Simple, no bullshit development box, ideal for docker based development.
Install Vagrant and VirtualBox:
$ brew cask install vagrant
$ brew cask install virtualbox
Install vagrant host manager:
vagrant plugin install vagrant-hostmanager
Clone the directory:
git clone https://github.com/renderedtext/boxbox.git ~/boxbox
cd ~/boxbox
Provision your box:
vagrant up
Add an alias an your host machine to .bashrc
or .zhsrc
:
alias bb="cd ~/boxbox && vagrant up && vagrant ssh -c 'tmux -2'"
alias bhalt="cd ~/boxbox && vagrant halt"
Start working:
$ bb
Stop working:
$ bhalt
In the machine, try to keep all your projects in one directory like ~/code
or ~/workplace
.
This will allow you to easily upgrade boxbox versions when necessary.
Access your box from the browser:
http://boxbox:<port>
Or, you can do it via the static IP address:
http://10.20.30.40:<port>
If you are running a web application inside of boxbox, make sure to attach to the
0.0.0.0
network interface. This will allow it to be visible from your host.
For Rails, this can be achieved with:
bundle exec rails -b 0.0.0.0
Default timezone is set to Belgrade (UTC+01:00)

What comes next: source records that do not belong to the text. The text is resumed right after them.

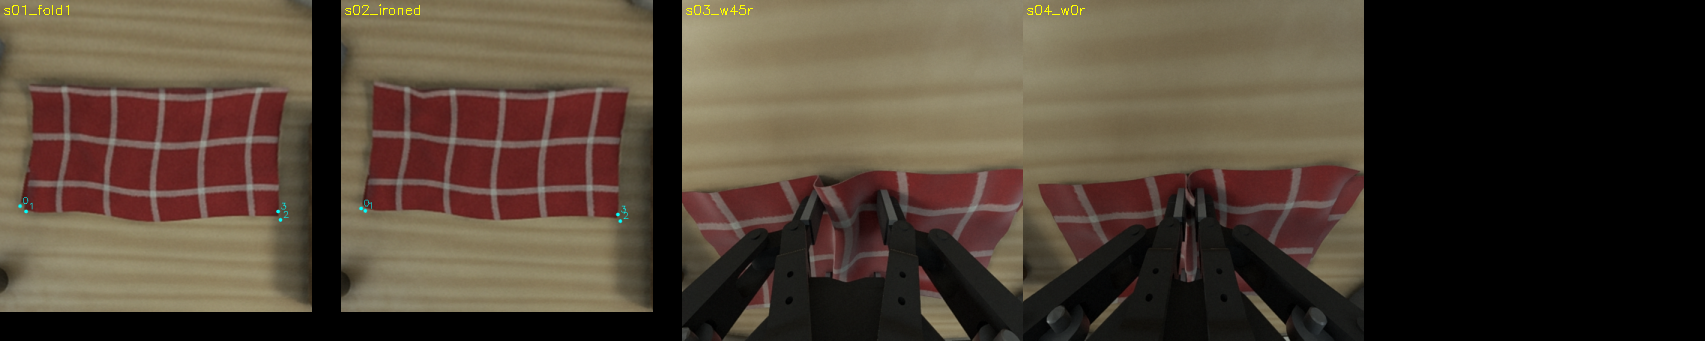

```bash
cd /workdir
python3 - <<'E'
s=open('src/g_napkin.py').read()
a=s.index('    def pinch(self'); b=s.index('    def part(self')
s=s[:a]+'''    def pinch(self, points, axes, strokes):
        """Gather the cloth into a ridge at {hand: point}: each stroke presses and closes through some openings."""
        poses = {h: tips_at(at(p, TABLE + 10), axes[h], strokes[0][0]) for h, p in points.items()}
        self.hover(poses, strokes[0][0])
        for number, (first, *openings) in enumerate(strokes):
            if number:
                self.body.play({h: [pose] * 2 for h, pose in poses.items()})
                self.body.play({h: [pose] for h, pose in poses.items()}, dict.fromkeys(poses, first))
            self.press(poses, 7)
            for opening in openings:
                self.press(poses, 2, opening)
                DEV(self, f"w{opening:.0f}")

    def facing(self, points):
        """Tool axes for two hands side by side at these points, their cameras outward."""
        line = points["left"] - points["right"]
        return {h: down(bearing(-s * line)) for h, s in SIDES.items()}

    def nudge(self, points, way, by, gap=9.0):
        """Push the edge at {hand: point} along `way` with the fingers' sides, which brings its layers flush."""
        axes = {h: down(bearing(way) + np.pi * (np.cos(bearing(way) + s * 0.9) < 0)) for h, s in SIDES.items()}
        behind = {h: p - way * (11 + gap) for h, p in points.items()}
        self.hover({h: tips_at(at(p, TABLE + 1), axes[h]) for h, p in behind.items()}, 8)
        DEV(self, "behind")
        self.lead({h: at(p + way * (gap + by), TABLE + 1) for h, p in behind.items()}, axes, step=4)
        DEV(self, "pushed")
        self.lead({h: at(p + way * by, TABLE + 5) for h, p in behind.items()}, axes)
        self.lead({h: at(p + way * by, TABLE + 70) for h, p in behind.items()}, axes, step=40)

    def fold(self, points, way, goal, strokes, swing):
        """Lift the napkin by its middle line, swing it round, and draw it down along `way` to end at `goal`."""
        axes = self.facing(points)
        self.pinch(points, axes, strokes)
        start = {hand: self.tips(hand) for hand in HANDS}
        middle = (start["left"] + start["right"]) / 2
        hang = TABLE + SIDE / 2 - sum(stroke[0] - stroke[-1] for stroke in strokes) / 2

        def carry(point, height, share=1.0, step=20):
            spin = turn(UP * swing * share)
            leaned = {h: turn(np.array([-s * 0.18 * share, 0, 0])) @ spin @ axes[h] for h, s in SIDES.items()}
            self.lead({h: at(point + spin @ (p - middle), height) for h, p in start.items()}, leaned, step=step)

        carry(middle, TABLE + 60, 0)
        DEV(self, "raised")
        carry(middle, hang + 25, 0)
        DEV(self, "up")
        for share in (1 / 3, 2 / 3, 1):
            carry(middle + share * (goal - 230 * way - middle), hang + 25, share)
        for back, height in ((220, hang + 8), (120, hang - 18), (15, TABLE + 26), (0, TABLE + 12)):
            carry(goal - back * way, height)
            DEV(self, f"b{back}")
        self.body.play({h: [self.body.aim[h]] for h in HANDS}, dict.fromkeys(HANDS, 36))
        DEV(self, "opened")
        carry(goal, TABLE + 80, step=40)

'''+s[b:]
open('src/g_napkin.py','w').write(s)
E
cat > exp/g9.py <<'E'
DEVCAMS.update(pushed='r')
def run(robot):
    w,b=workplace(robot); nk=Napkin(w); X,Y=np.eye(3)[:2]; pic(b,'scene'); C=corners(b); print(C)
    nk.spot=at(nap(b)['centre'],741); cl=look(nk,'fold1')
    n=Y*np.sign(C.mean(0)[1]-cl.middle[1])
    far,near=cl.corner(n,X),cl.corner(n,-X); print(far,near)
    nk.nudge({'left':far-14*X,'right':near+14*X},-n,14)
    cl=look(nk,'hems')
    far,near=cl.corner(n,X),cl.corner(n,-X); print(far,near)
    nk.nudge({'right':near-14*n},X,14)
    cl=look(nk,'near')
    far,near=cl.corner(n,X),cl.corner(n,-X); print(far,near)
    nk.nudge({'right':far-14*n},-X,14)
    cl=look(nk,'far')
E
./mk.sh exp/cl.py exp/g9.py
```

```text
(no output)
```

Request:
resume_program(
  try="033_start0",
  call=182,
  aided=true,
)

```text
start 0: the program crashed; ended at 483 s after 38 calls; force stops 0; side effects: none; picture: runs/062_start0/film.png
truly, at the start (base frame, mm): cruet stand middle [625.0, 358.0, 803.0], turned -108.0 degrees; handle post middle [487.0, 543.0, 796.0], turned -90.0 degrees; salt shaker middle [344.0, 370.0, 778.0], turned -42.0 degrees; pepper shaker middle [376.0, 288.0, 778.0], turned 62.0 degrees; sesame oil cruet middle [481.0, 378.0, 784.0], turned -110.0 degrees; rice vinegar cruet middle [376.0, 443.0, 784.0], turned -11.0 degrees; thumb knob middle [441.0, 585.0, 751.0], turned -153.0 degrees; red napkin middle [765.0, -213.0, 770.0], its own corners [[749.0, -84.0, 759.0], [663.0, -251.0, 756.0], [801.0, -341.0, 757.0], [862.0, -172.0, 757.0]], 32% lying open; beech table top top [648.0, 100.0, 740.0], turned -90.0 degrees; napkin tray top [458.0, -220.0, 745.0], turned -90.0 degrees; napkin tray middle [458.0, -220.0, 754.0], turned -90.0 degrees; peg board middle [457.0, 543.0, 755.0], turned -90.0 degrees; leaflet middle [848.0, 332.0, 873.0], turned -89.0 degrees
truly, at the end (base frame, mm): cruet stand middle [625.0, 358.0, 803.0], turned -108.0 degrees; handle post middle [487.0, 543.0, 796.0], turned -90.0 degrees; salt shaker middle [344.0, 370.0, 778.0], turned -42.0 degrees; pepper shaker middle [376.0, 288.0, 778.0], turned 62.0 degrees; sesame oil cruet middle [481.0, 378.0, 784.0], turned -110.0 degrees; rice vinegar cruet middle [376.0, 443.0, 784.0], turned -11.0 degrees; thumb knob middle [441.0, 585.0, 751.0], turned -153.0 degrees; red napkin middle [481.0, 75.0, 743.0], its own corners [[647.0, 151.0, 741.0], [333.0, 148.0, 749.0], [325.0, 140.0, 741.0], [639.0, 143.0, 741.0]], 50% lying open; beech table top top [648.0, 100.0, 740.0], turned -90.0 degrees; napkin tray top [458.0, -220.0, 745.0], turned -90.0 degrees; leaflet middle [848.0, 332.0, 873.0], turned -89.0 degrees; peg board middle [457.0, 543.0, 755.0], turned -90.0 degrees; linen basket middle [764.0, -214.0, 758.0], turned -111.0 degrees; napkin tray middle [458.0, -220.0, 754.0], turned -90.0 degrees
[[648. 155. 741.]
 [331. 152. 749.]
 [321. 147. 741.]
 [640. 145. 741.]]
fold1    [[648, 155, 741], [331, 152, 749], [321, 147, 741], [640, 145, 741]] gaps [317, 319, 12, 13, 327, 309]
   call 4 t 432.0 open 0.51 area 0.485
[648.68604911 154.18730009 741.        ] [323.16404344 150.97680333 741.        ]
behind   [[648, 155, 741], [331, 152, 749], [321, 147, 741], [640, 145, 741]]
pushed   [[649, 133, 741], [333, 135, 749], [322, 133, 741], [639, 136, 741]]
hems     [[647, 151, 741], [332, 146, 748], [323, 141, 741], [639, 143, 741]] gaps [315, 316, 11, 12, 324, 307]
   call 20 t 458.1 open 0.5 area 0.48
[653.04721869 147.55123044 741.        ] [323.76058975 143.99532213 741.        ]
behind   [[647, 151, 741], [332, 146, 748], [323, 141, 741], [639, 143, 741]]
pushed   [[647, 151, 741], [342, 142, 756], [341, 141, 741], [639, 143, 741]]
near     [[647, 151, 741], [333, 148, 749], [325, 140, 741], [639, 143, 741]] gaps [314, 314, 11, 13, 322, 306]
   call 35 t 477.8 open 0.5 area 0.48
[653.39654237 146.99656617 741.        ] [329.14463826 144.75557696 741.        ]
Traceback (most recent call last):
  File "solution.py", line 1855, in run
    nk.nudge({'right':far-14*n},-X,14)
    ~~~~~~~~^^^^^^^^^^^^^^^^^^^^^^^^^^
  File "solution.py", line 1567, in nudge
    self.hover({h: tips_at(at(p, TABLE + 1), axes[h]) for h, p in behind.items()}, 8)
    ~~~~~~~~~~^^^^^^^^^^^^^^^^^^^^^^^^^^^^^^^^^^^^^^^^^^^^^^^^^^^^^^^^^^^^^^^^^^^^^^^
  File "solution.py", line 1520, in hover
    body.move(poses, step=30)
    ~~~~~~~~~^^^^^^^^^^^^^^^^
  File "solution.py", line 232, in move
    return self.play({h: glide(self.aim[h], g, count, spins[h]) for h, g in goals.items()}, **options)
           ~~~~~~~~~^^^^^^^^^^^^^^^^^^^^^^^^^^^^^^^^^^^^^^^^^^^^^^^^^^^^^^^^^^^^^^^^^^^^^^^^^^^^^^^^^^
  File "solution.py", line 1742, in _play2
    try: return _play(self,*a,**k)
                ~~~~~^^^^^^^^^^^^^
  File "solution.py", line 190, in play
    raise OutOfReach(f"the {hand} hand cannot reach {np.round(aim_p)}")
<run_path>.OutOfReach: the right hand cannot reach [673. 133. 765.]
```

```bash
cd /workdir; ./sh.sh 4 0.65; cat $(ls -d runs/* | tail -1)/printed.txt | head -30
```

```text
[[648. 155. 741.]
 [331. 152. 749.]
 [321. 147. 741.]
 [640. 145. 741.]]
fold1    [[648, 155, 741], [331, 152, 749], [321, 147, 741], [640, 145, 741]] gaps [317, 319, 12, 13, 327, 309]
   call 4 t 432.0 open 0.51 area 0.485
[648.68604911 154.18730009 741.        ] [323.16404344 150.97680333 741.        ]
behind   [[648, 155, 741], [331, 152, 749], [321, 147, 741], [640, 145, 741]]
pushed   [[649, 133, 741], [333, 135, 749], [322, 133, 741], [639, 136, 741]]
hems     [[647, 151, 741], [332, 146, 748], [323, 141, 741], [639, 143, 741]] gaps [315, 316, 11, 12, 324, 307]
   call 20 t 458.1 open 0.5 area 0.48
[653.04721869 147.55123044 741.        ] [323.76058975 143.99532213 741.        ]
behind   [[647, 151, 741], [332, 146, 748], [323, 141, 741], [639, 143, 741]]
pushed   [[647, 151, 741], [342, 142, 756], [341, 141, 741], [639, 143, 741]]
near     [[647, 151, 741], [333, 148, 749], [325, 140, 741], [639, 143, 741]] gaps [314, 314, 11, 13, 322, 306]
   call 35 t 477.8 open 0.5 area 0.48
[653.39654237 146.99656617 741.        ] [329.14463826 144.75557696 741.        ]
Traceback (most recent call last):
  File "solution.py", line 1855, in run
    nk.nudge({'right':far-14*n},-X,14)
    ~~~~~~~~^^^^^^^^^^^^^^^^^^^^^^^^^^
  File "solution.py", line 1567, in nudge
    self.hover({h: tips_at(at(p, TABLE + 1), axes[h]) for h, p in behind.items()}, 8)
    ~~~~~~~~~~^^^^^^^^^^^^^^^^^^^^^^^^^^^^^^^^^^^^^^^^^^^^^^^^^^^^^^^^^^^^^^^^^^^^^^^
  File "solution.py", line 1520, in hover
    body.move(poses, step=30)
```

To change this, first remove localtime
symlink in /etc
with:
sudo rm -rf /etc/localtime
Then set timezone to your timezone (e.g. US/Alaska):
sudo ln -s /usr/share/zoneinfo/US/Alaska /etc/localtime
Assuming that you keep your projects in the ~/code
directory, you need to:
In the boxbox machine:
# move your projects to the host machine
cp ~/code /vagrant/code
On the host machine:
# destroy the vagrant image
vagrant destroy
# rebuild your vagrant image
vagrant up
In the newly created image, copy your projects back to their original place:
cp /vagrant/code ~/code
Everything should work.
BoxBox aims to remain simple and clean. When adding new packages always check if the new package has a wide use case, useful for many projects. Please avoid optimization for one project only.
Rules of thumb:
-
✅ We should install languages, databases, and background services for communication in boxbox directly. These are widely used, very generic tools.
-
✅ Common linux utilies like wget, curl, htop, ncdu, aws-cli, vim, zsh should also be installed in the boxbox. They have a wide use-case, necessary in every project.
-
❌ Gem dependancies like libicu should be managed on per-repository basis.
-
❌ cmake is in the gray area. It is a widely used tool, but we use it only for one project. It can be installed globally, or per-repo. In this case, we should be conservative and only install it globally if more than one project requires it.
The MIT License (MIT) Copyright (c) 2017 RenderedText
Permission is hereby granted, free of charge, to any person obtaining a copy of this software and associated documentation files (the "Software"), to deal in the Software without restriction, including without limitation the rights to use, copy, modify, merge, publish, distribute, sublicense, and/or sell copies of the Software, and to permit persons to whom the Software is furnished to do so, subject to the following conditions:
The above copyright notice and this permission notice shall be included in all copies or substantial portions of the Software.
THE SOFTWARE IS PROVIDED "AS IS", WITHOUT WARRANTY OF ANY KIND, EXPRESS OR IMPLIED, INCLUDING BUT NOT LIMITED TO THE WARRANTIES OF MERCHANTABILITY, FITNESS FOR A PARTICULAR PURPOSE AND NONINFRINGEMENT. IN NO EVENT SHALL THE AUTHORS OR COPYRIGHT HOLDERS BE LIABLE FOR ANY CLAIM, DAMAGES OR OTHER LIABILITY, WHETHER IN AN ACTION OF CONTRACT, TORT OR OTHERWISE, ARISING FROM, OUT OF OR IN CONNECTION WITH THE SOFTWARE OR THE USE OR OTHER DEALINGS IN THE SOFTWARE.